ABD'nin Penn State Üniversitesinde 3B biyoyazıcılarla organ basımı konusunda çalışmalar yürüten Doç. Dr. İbrahim Tarık Özbolat, Sanko Üniversitesinde düzenlenen bir etkinliğe katılmak üzere geldiği Gaziantep'te, AA muhabirine yaptığı açıklamada, yaklaşık 13 yıldır doku mühendisliği alanında araştırmalar yaptığını, şu anda da organ basımı alanında dünyanın sayılı laboratuvarlarından birini yönettiğini söyledi.
Mühendis ve kimyagerlerden cerrahlara, dişçilerden veterinerlere kadar pek çok alandan 20 kişilik ekibiyle 3B biyoyazıcılar ve kullanım alanlarıyla ilgili çalışmalar yürüttüğünü aktaran Özbolat, hücre, organ ve doku basımı işlemlerini yapan bu yazıcıların üretimini de yaptıklarını belirtti.

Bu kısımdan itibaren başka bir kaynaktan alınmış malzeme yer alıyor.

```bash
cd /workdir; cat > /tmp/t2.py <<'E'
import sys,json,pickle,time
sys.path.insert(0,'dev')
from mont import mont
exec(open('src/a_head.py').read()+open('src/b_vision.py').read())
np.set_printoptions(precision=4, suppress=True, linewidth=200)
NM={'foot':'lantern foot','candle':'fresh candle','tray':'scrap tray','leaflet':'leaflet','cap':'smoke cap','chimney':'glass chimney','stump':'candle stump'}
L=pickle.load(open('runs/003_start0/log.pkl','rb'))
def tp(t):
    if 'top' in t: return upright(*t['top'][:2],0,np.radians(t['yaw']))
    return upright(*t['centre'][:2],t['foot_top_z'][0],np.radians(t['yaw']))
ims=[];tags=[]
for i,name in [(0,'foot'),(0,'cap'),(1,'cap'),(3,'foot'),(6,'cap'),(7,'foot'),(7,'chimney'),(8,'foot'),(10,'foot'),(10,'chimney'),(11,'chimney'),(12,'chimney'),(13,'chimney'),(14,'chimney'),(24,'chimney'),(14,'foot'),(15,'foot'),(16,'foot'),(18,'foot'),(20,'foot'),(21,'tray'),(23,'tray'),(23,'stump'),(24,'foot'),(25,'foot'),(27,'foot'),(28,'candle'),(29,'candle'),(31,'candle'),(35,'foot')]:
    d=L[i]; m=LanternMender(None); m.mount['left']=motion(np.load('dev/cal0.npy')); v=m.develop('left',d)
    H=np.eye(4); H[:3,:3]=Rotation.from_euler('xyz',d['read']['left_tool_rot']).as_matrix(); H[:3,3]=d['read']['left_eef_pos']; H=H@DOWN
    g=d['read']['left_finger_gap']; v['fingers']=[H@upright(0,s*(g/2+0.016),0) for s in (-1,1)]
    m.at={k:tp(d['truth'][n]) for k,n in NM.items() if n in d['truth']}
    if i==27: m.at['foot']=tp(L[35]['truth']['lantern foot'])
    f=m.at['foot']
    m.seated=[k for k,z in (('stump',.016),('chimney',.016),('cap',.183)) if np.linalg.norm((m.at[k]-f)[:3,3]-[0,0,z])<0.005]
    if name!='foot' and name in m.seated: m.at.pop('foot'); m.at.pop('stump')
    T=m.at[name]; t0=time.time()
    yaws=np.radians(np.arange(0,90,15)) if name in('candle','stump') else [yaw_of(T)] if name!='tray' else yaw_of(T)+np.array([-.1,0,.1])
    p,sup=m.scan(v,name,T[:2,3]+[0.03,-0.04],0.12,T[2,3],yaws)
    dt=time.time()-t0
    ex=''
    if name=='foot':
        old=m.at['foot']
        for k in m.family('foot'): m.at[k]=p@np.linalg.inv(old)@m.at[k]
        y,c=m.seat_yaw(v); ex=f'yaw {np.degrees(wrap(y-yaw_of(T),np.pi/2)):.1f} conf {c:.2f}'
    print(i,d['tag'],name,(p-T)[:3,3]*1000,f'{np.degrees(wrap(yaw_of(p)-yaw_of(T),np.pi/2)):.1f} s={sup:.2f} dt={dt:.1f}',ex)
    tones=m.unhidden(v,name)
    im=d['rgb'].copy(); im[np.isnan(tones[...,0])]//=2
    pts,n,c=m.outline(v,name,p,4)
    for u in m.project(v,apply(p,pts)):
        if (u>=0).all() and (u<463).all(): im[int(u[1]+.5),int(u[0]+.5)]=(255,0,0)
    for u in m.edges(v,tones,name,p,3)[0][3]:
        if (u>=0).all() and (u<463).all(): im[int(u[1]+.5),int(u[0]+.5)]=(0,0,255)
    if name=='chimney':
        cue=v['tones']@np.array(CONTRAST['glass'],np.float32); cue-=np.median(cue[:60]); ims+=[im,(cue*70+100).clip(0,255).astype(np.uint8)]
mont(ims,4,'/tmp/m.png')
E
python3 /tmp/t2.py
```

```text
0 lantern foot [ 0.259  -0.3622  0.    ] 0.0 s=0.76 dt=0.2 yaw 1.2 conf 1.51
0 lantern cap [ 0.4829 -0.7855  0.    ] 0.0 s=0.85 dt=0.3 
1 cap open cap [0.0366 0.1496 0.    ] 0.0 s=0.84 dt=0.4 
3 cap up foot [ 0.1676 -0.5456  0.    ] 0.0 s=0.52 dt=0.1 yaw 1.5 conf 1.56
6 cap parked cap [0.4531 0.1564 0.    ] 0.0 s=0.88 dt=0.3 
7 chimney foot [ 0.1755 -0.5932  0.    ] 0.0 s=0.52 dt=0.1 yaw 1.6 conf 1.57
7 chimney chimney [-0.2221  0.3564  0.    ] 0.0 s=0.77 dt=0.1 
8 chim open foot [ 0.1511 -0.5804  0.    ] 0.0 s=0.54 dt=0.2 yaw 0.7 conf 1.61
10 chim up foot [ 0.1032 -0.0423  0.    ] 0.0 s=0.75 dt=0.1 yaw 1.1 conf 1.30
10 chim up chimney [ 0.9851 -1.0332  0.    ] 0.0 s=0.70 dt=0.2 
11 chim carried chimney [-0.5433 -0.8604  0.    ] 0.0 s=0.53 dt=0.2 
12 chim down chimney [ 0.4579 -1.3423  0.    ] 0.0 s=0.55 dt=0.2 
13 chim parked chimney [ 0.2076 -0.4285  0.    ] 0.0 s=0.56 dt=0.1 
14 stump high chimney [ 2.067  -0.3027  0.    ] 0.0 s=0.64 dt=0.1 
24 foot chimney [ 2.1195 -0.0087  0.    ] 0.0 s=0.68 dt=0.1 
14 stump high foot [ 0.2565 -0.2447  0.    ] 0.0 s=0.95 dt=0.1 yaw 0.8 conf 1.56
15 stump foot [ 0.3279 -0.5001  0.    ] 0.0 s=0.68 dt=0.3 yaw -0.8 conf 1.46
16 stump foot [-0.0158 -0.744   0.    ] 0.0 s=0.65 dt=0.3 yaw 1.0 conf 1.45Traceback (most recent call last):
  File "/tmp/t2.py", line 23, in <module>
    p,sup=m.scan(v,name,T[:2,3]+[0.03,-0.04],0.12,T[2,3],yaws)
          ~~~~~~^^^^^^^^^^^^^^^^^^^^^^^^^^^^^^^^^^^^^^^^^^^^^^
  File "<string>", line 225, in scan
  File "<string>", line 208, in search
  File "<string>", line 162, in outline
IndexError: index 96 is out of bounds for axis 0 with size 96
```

Özbolat, şöyle devam etti:
"Biz şu anda laboratuvarımızda 12 çeşit doku yapıyoruz. Akciğer, deri, kemik, kıkırdak, pankreas, tümör modelleri, kalp, deri dokuları ya da ikisinin birlikte olduğu dokular yapıyoruz. Hepsinde hedeflenen nokta farklı. Örneğin akciğer modelinde daha çok akciğer hastalıklarının tedavilerinin çalışılabileceği doku modeli yapıp bunların denenmesini sağlıyoruz. Kanser tedavisinde de ilaçları, immün terapileri, hasta üzerinde denemeden önce nasıl sonuç vereceğini ürettiğimiz küçük dokular üzerinden görülebilir. Bu yapılan hataları asgariye indirecek bir teknoloji. Eczacılıkta, değişik ilaçların geliştirilmesi için pankreas modeli yapıyoruz. Tip1 ve Tip2 diyabet için üretilen ilaçlar, pankreastaki insülin üreten hücrelere nasıl etki edecek? Akciğer, pankreas gibi bazı organlarda test amaçlı dokular üretirken, transplant için organlar da üretmeye çalışıyoruz. Hastaya hiç geçmedik ama hayvan deneyleri yürütüyoruz."
Doç. Dr. Özbolat, yakında küçükbaş ve büyükbaş hayvan çalışmalarına başlayacaklarına dikkati çekerek biyoyazıcıları direkt olarak kliniğe sokmak istediklerini ifade etti.
"Deneyler devam ediyor"
Yaptıkları çalışmalarda direkt olarak canlının üzerine dokuyu basabildiklerini anlatan Özbolat, "İsviçre Osteoloji Vakfından yeni bir proje aldık. Bu vakıf kemik ve dişçilik alanındaki çalışmaları destekliyor. Altı kollu bir biyoyazıcıyla, biyo malzemeyi ki bunların içinde hücreler de olabilir veya başka malzemeler de olabilir, tarayıp oraya dokuyu yazıyor. Dokunun yazıldığı bölge 6-8 hafta arasında tamir oluyor. Şu an deneyler devam ediyor." dedi.
Özbolat, laboratuvar olarak 3B biyoyazıcılarla kıkırdak ve deri basımında önde olduklarını dile getirerek şunları kaydetti:
"Biyoyazıcılarla basılan, damarlaşma olmayan dokuların kliniğe geçişi yakın zamanda olabilecek. Belki 5 sene içinde. Örneğin, kulak ve burundaki, diz kapağındaki kıkırdak dokuları tamir edebilecek yamalar yapabileceğiz. Yaralanmalar, yanıklar, diyabette bağlı iyileşmeyen yaralar için deri basılabilecek ve kullanılabilecek. Deri, diğer organlara göre çok basit bir organ. Kalp, pankreas, karaciğer gibi fonksiyonel olarak karışık organların yapımı daha uzun belki önümüzdeki 20 yıllık dönemi alabilir. Bundan 10 yıl önce biz sadece hücre basabiliyorduk. 10 yıl sonra şimdi biz doku yapıyoruz. Belki 10 yıl sonra da damarlı, fonksiyonel olarak karışık organları da artık göreceğiz."